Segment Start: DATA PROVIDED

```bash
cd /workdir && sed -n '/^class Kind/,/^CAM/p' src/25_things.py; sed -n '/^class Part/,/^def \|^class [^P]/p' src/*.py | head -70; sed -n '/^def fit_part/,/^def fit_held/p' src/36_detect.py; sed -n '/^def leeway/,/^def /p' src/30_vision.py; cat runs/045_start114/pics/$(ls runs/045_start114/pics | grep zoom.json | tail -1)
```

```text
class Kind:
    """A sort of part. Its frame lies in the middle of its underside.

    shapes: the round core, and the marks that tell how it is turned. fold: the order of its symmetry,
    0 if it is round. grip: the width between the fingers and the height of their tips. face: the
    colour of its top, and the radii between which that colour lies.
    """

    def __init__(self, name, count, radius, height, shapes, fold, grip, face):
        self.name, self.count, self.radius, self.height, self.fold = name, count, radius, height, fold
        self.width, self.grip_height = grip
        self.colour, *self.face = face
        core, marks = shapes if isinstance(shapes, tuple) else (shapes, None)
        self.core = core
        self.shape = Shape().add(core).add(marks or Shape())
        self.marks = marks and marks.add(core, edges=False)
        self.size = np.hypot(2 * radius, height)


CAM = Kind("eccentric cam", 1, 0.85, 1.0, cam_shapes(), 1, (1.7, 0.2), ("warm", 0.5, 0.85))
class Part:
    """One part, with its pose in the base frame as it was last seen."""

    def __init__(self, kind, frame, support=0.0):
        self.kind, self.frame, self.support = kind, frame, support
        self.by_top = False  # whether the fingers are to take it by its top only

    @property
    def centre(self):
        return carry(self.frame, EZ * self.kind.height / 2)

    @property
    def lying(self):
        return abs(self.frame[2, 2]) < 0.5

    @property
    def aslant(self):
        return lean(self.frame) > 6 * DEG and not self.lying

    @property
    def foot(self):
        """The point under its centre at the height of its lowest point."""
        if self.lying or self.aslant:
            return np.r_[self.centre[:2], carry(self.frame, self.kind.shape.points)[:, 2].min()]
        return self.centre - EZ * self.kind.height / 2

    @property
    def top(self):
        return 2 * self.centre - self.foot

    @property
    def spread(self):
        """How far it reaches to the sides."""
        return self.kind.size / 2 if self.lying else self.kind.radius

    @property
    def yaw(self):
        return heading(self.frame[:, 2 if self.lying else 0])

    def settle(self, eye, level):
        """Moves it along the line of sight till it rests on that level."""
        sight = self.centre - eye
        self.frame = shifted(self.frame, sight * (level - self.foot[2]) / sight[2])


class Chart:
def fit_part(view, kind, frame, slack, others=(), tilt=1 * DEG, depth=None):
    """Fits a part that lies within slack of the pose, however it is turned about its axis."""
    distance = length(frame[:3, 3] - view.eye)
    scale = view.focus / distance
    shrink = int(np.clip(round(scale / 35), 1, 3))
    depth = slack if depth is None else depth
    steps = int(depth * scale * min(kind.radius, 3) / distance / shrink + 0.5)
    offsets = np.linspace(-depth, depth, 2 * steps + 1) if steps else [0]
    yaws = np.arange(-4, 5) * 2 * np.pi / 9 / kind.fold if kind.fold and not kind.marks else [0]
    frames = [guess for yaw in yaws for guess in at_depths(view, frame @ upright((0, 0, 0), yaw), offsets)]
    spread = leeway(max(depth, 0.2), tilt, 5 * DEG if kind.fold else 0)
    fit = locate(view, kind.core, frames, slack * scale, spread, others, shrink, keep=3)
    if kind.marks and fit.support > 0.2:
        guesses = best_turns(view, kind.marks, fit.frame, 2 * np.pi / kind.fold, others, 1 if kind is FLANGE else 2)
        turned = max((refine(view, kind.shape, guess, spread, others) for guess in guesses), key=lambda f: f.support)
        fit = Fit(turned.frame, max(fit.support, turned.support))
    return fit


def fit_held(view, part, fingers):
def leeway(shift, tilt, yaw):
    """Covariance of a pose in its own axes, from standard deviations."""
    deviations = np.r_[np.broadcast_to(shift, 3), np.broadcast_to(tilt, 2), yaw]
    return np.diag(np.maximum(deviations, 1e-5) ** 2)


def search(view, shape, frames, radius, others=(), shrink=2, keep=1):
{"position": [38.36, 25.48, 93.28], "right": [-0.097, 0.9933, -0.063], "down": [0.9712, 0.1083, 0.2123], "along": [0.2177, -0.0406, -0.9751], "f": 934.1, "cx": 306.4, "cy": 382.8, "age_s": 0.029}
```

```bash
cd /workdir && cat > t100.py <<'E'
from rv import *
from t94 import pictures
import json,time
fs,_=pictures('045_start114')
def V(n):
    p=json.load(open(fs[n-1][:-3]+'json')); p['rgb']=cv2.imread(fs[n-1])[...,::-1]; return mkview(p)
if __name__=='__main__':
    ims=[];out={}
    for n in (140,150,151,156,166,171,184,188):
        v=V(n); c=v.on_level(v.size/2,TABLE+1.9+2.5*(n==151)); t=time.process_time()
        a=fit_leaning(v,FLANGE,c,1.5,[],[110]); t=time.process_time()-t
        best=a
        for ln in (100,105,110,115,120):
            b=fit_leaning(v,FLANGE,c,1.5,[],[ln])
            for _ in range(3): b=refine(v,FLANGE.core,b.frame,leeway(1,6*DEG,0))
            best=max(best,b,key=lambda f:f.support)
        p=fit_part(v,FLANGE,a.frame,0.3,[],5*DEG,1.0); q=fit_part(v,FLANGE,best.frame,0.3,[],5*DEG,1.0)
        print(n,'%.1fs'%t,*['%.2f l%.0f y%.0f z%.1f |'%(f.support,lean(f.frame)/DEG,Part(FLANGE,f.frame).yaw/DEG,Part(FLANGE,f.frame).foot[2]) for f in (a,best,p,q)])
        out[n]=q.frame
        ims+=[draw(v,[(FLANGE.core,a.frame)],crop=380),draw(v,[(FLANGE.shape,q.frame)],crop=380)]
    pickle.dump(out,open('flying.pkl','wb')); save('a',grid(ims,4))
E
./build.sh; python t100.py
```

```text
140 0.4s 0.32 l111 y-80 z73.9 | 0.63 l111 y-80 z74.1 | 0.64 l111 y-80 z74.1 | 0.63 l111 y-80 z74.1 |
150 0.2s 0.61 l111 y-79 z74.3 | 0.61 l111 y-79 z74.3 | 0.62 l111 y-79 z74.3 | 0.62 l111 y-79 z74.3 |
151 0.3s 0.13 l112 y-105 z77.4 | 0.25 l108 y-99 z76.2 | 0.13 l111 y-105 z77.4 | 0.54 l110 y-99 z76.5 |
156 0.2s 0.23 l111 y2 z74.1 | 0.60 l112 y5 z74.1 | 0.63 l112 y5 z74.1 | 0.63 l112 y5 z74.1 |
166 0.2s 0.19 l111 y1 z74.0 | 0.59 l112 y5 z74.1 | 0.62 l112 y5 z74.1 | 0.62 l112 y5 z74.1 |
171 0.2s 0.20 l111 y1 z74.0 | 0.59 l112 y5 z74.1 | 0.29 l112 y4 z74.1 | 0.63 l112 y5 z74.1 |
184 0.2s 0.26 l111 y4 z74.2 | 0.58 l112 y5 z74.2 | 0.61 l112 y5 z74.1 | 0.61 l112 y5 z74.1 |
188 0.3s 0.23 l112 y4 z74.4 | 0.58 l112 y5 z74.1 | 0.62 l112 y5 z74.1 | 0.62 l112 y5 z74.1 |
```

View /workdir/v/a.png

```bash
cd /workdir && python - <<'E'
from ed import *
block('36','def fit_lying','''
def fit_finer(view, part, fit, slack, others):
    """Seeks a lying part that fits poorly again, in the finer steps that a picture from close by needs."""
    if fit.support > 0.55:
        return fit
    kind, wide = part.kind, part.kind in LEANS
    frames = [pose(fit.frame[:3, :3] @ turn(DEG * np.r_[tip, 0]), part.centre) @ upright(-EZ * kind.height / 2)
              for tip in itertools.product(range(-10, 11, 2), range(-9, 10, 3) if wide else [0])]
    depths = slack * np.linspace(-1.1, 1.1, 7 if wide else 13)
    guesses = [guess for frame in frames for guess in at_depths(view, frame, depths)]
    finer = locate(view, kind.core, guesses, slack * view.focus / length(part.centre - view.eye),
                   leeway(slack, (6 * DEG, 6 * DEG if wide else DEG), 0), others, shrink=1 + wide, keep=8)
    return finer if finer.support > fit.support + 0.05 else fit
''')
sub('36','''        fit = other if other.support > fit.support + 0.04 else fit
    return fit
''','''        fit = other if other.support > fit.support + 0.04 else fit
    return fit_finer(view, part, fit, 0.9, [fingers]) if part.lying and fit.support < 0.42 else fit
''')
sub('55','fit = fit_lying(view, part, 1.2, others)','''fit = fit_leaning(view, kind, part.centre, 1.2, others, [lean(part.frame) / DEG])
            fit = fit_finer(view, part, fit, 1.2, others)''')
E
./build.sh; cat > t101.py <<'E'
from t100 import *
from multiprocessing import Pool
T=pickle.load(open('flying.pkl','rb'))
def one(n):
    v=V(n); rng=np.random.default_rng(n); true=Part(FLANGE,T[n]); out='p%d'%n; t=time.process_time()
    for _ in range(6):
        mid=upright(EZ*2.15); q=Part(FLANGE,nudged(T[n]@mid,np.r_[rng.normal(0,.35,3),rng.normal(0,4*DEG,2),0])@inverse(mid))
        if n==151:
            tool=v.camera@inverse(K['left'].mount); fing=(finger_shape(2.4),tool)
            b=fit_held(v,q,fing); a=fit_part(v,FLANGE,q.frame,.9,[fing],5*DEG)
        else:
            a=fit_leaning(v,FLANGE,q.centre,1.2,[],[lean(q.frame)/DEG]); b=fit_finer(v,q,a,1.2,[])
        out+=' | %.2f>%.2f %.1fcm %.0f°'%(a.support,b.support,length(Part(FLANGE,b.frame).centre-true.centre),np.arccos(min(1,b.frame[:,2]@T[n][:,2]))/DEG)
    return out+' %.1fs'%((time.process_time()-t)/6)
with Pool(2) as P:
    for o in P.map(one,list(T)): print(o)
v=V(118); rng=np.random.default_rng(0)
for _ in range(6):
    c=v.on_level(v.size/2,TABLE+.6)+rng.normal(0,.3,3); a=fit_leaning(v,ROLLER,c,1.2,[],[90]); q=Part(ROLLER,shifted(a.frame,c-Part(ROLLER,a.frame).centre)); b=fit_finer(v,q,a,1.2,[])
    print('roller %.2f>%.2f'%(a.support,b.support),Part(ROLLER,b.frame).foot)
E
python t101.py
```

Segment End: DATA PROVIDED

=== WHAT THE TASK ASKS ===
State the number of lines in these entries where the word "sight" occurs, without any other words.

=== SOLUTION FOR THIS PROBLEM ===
3